This is considered the first time machine-gun-armed armies had faced
each other . . . and it was, as Rudyard Kipling was to comment
presciently in The Captive, published in 1903, ‘A dress parade for
Armageddon.’
The Boers 37mm ‘pom-pom’ Maxims proved to be particularly effective
against British field artillery detachments, often reducing them
completely before they could get into action.

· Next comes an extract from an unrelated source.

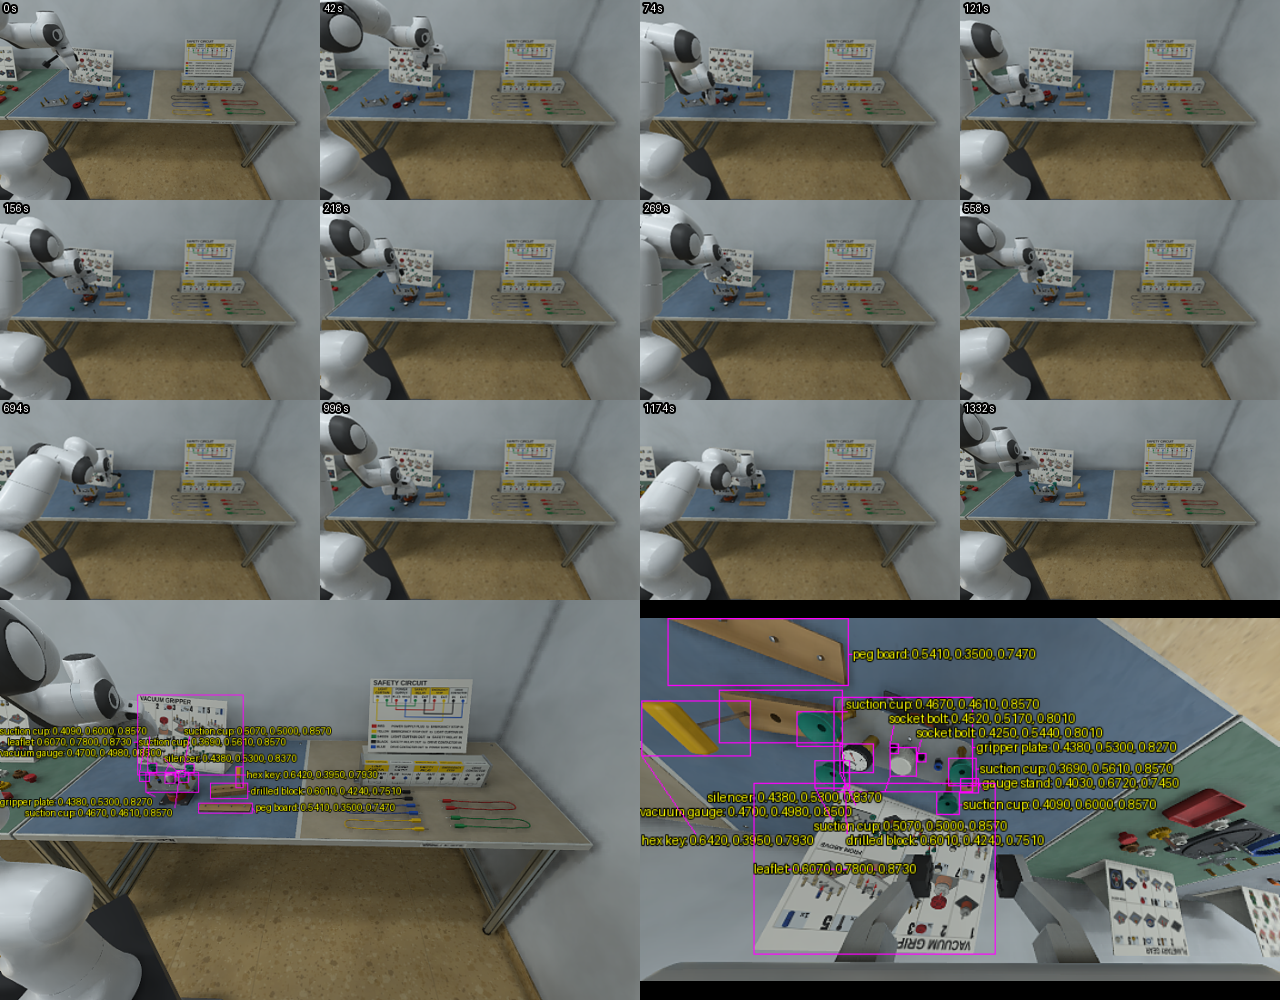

British infantry sent into the set-piece battles such as
Magersfontein, Colenso and Paderberg with no better tactics (though
considerably better discipline) than the Khalifa’s Dervishes had
employed against them in the Sudan; they advanced over open ground with
fixed bayonets, and were cut down in swathes by the machine guns of
defenders they couldn’t even see.
The tactics of close-quarter battle which General James Woolf had
devised after Culloden in 1746 and used so successfully against the
French in Canada, and which successive British generals had adopted
throughout the nineteenth century, were finally beaten, though few in
London – or, indeed, in any of the other capital cities of the world –
would yet acknowledge the fact, and it was to take further decade and
the bloodiest, most costly war the world had ever seen to drive the
message firmly home.
With the benefit of hindsight, it is incredible that the British
Army, which had been instrumental in obtaining proof that the machine
gun was absolutely lethal when deployed in defensive positions, had not
itself learned the lessons it had taught so widely and so effectively,
but that was true not only in 1899, but also in 1914.”
(The World’s Great Machine Guns: 1860 to the Present, Roger Ford, Barnes & Noble Books, 1999, pp. 32-33)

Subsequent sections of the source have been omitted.